Rishi Sunak hints UK and EU are on the brink of Brexit trade pact

‘It’s clear what the shape of the deal looks like’: Rishi Sunak hints UK and EU are on the brink of Brexit trade pact after watchdog warns failure would wipe another 2 per cent off GDP

  • Rishi Sunak said this morning ‘it is clear what the shape of the deal looks like’ 
  • The Chancellor said with ‘good will on all sides we can get there’ and agree deal
  • Spending watchdog has warned a no deal split will cost two per cent of GDP
  • Michel Barnier said to have threatened to quit talks if UK does not compromise 

Rishi Sunak today raised hopes of the UK and the EU agreeing a post-Brexit trade accord as he said it is ‘clear what the shape of the deal looks like’. 

The Chancellor said he believed that with a ‘constructive attitude and good will on all sides we can get there’.  

Mr Sunak said he was both hopeful and confident of a deal being hammered out in the coming days but his optimism was in stark contrast to reports in Brussels which claimed Michel Barnier had threatened to pull out of the talks. 

The EU’s chief negotiator is said to have told his UK counterpart Lord Frost that he will walk away from discussions unless Downing Street shows in the next 48 hours it is willing to compromise on key sticking points. 

It came as the Government’s official spending watchdog, the Office for Budget Responsibility (OBR), warned a no trade deal split from the bloc would wipe two per cent off of UK gross domestic product (GDP). 

The Office for Budget Responsibility has forecast a hit to GDP this year of 11.3 per cent – the largest drop since the Great Frost of 1709. It predicted a no deal Brexit would wipe a further two per cent off of GDP 

Top level talks between the UK and the EU were briefly suspended last week after a member of Mr Barnier’s team tested positive for coronavirus. 

Discussions have continued remotely but Mr Barnier is due to leave self-isolation this evening and travel to London tomorrow to resume face-to-face negotiations, lasting over the weekend.

The two sides remain deadlocked on the issues of post-Brexit fishing rights, the so-called ‘level playing field’ on rules and on the future governance of the deal. 

Mr Barnier told Lord Frost during a video call on Tuesday that he believes it is pointless for talks to continue unless Number 10 is willing to shift on the remaining points of contention, according to The Guardian.    
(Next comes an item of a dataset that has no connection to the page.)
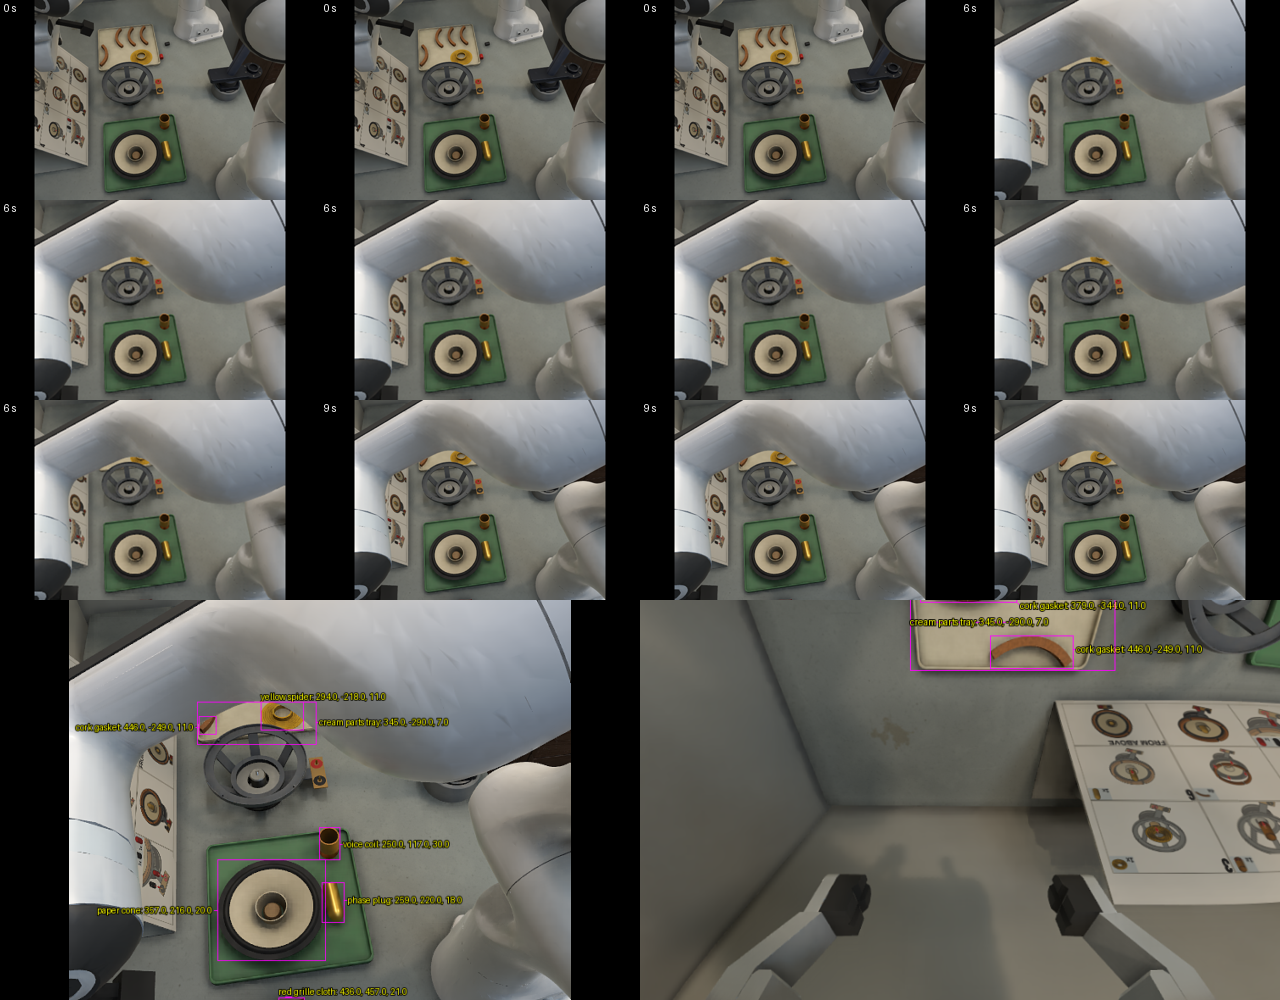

The apparent threat to walk away from the negotiating table comes with just five weeks to go until the end of the ‘standstill’ post-Brexit transition period.

But Mr Sunak painted a much brighter picture of the talks this morning as he told Sky News: ‘The negotiations are ongoing and I think the teams are hard at work, they are working intensively and I remain hopeful that with a constructive attitude…’

Asked if he was hopeful or confident of the talks succeeding, he replied: ‘Both. I am an optimistic person. There is a lot of work going on and I think with a constructive attitude and good will on all sides we can get there. 

‘It is clear what the shape of the deal looks like and as I said, it requires a constructive attitude. 

‘I think on our part we have always been very consistent and transparent about what we need, the things that are important to us, why ultimately we voted for Brexit and what needs to be delivered. 

‘I am hopeful that the EU will see that the vast majority of what we are asking for are things they have already agreed with other countries and we have done that deliberately and as I have said, the teams are hard at work and let’s see.’ 

Mr Sunak said ‘in the short term especially it would be preferable to have a deal’ but he insisted the Government had ‘put an enormous amount of effort and resource into preparing the country’ for whatever the outcome of the talks is. 

His comments came after the OBR predicted the UK’s GDP will plummet by 11.3 per cent in 2020 as a result of the coronavirus crisis – the largest fall since 1709.

The OBR also said a no trade deal Brexit would inflict yet more damage on the economy, wiping around two per cent off of GDP and adding another £10 billion of borrowing. 

Richard Hughes, the chairman of the OBR, told BBC Radio 4’s Today programme: ‘Our estimate of the long term impact of coronavirus on the economy is that it scars the economy by about three per cent. That is the lost output by the end of our five year forecast period. 

‘We did do a no deal scenario which looks at what would happen if we didn’t arrive at a free trade agreement with the EU in five weeks’ time. 

‘That takes a further two per cent off output by the end of the forecast period. 

‘But it is important to bear in mind that we have already reduced our forecast for output by four per cent to take account of the fact we are leaving the EU and that assumes we are going to get a free trade agreement. 

‘So that two per cent would be on top of the four per cent that is already been taken out of our forecast for output in five years’ time.’